The soul, like a black hole, is inferred by reason. While we can observe the effects (animations), we cannot observe the efficient cause (anima) for those effects, e.g., the cause for a hole in space or what makes a dead dog immediately different than a live dog. In reality, the soul and the black hole exist or do not exist whether we think they do or not. The soul and the black hole are objects of reason (not observation) and provide explanatory power for things we do observe.

A property of living things that we observe is self-movement. If it moves we infer a soul. Does the heart in a box evidence self-movement? To answer, one would have to pull the plugs, so to speak, and observe. When the heart no longer moves I think all would agree the heart is not living, But what if the heart does not immediately stop?

If the heart does not stop beating rhythmically then is that movement evidence of the heart’s soul? Or is it merely the inertia of the soul of the living being from whom that heart was taken slowly ebbing away? I think so. If the heart continues to beat but does so arhythmically then is not the movement we observe the disorganized movement of individual cells now moving according to their own nature? (Just as cardiac cells in a petri dish would move). If the heart’s movements are random then I believe the human soul, the organizing principle of those multiple organs that constitute a heart, is no longer present. The individual organs or cells are “now free to move about the cabin.”

Since a soul in cases of things that self-move is inferred, no one can prove that the soul is of one kind or another in the absence of additional evidence of sentience (animal) or reason (human). In the absence of proof of human life are we allowed to act as if there is no human life? Can we infer death just as we infer life? If we may then ought we to exercise extreme care before acting in a way that ends a life? Kreeft, the ethicist, asks, “Does the hunter who is uncertain whether the object in the bushes is a deer or a man have the right to shoot?”

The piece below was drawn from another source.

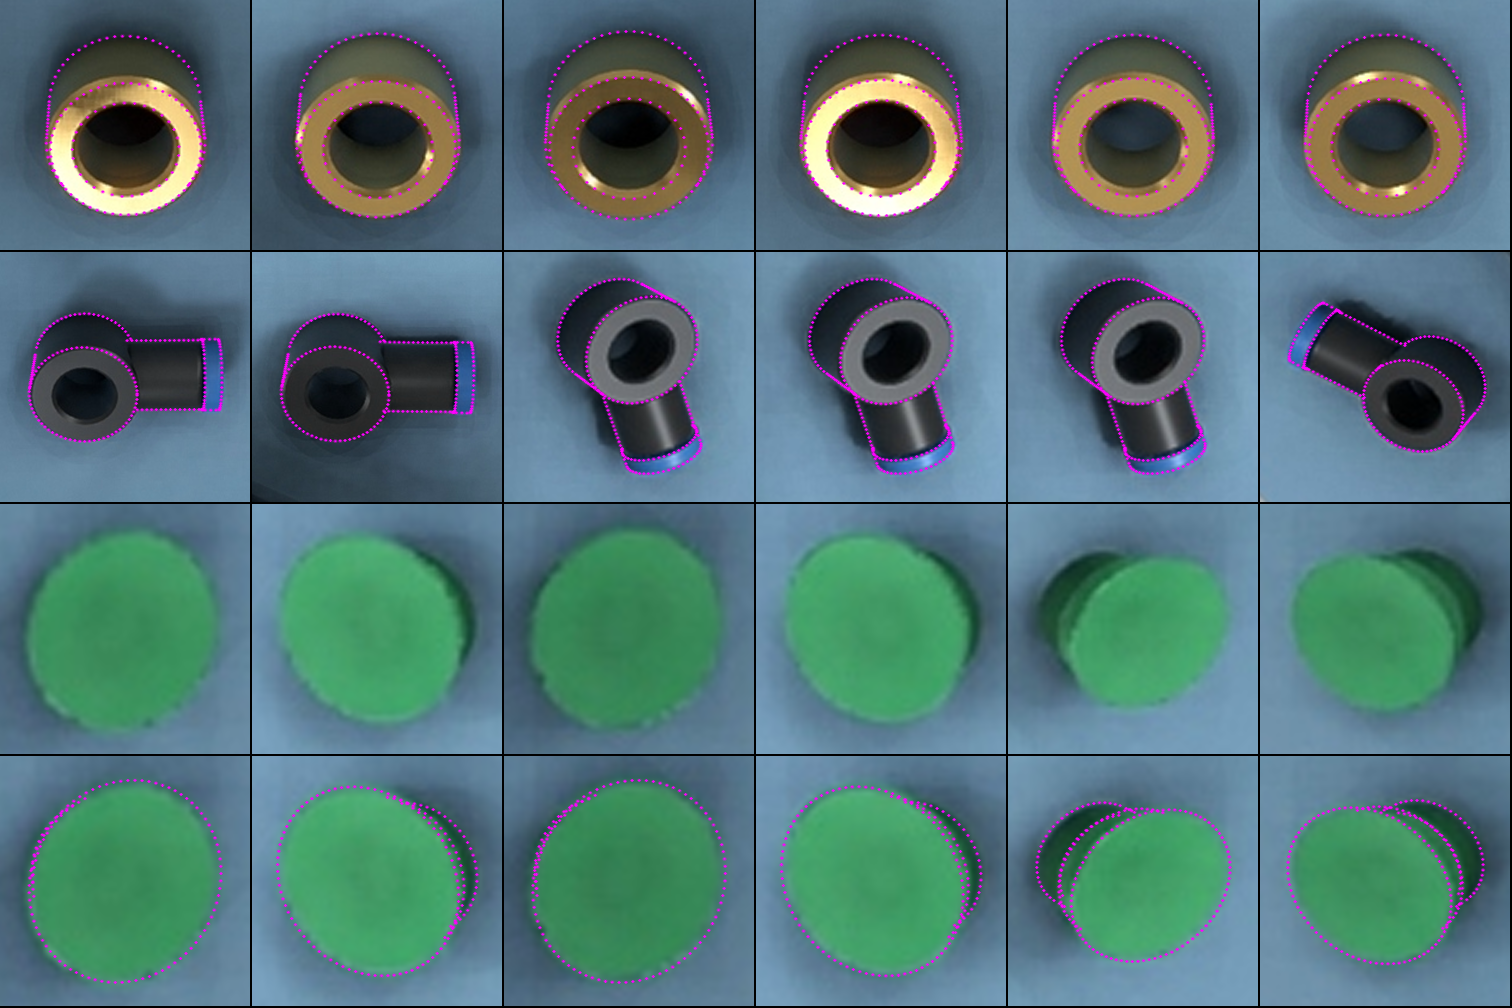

I think the church teaches in the case of the beginnings of human life that science’s tentative (as are all scientific) conclusions never justify taking that life. But in the case of the end of human life the church allows medical science greater latitude. My understanding is that the teaching remains that death occurs when the soul departs. While the church does not allow science to apply its findings to determine the beginning of life as ever subsequent to conception, she does allow science to determine the end of life prior to the absence of the normal palpable signs of life.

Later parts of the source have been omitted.